Yes I got a few giggles out of that one too!
In what ways have you tried to get your loved one into treatment?
I truly believe that addicts are so filled with shame that they need others to believe in them when they can’t believe in themselves. That doesn’t mean to condone the addiction or the behavior that goes with it. It means to remind them of who you believe they are when they are not addicted to a substance and remind them that you love them. . This may be difficult to do if it’s been a while since you’ve seen the addict clean but I believe this is so important to them and the potential for them to want to make a change.
This doesn’t mean they will change, but it can definitely be a part of the motivation to do so.
If you have it in you, it’s worth the effort.
I can attest that it’s worth it after having gone through it with our son. We didn’t cause the change but we sure have a great relationship with him now that he’s sober because we loved him through it. But, I have to say, we didn’t face abusive behavior either. Every situation is so different and we all do our best with the cards we are dealt.
My heart goes out to all families struggling and hurting. Prayers for all!
Hi @Sara3. It’s true- if the person doesn’t want to change, there won’t be a change. It’s also true that sometimes we have to help a person believe they are “worth it,” as this world gets a lot of people down so low they lose sight of themselves.
Thank you for sharing your hopeful and triumphant story. My son is sober currently as well and I am so grateful and he is coming around, starting to realize how much it all matters. You never know what day will be the day when your person looks around and decides he’s really going to do things differently.
I’ve been having the worst time trying to get my boyfriend back in rehab since last October, today I decided to leave him alone, my struggle for my own sanity and health has to come first.
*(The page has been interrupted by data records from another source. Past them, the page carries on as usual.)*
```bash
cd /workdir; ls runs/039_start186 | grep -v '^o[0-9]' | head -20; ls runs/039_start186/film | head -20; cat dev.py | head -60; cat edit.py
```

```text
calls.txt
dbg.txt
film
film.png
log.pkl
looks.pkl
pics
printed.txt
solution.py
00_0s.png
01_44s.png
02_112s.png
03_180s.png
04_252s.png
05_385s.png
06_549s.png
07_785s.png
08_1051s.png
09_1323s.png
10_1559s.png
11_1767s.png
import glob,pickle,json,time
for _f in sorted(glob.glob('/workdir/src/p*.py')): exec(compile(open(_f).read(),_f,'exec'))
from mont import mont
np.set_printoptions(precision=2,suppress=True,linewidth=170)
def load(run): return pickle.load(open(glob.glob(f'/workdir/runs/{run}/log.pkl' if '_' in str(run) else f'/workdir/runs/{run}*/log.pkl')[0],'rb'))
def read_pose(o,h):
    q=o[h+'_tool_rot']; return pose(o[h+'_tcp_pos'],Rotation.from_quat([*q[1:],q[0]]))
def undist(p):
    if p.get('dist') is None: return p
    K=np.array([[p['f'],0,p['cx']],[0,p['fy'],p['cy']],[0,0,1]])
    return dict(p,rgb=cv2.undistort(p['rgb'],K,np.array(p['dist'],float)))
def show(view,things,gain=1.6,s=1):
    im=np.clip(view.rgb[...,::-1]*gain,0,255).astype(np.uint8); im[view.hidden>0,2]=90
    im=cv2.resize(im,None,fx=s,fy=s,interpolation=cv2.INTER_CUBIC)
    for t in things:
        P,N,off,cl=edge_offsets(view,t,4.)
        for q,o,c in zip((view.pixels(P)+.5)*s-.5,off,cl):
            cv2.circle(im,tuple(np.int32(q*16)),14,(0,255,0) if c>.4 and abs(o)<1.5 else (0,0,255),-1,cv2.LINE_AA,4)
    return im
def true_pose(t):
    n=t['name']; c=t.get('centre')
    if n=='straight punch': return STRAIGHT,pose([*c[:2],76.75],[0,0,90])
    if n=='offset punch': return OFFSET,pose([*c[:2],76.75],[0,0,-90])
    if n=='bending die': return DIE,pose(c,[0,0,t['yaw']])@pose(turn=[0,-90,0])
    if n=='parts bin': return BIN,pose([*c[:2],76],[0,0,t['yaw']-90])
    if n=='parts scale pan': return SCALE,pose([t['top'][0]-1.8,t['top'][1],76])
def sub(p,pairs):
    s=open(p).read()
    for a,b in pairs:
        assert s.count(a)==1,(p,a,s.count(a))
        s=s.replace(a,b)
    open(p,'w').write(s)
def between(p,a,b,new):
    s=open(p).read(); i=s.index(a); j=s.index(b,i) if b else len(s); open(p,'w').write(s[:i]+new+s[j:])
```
I just want to take care of myself again because crying, begging, screaming doesn’t work, I just pray for him and realize it’s not my battle, I let God help him, I don’t have that kind of power. 7 years of pain and lies, it’s too much on me… Rehab on n off, using on n off, it’s heart breaking but I need my strength back.
@EMast So beautifully said and 100% agree! Thank you for sharing your words of wisdom and hope with the community. That’s so awesome that you were able to support your son with love and compassion through addiction and recovery, and come out on the other side with a stronger relationship. It’s definitely a long, hard road and but it’s possible, and like you said, so totally worth it!
@Jacqui Thank you for asking! He is looking into different options for treatment and counseling and he actually talked about it openly without me asking anything. I don’t know a lot of details though but I hope he’ll make some steps forward soon. On the other hand I’ve been going to Al Anon meetings once a week, which is really helpful but I haven’t felt comfortable yet to share my story with them. This community has been a huge support for me as well! I get to read everyone’s experiences and write down my thoughts and feelings. I find that very helpful because I get to hear other people’s perspective and also motivates me to analyze my own actions.
I told my husband he has to find someplace that’s inspirational. My friend shared how her son chose his treatment program. That registers with me because the things I enjoy are because I love them in my heart, not because my head says it’s right. So urge them to let their heart decide where to go. My husband read a story about a rabbi who went to a place in San Diego. And my husband did all the leg work to go there and stayed 30 days. That said, it was his 4th time in rehab (and all the previous times results in horrible outcomes including calling the police and him sitting out in the cold for 2 hrs and me driving to get him in the middle of the night).
@Letty14 good for you to take care of yourself, and work on the things that you can do to improve your life. Then, he is free to decide to change with his own timing, or not. But you have a great influence on him and you never know what day will be the day when your person looks around and decides he’s really going to do things differently, just like I said to @EMast. Peace. Keep on keeping on.
@Sara3 - thanks for the contribution. My son also chose his treatment program. I wrote the check. He did the work. We interviewed a number of places. Fortunately, I live in Southern California so there are plenty of centers within driving distance - some sounded ok on the website, but were greasy when we got there (greasy as in greedy) for the interview. We had an instant vibe with the treatment center where my son went.
@Sara3 Wow, that’s amazing that he put in the effort to find a place that was right for him. How did his 30-day stay go? And what did you do during that time?
I got a good laugh out of it myself!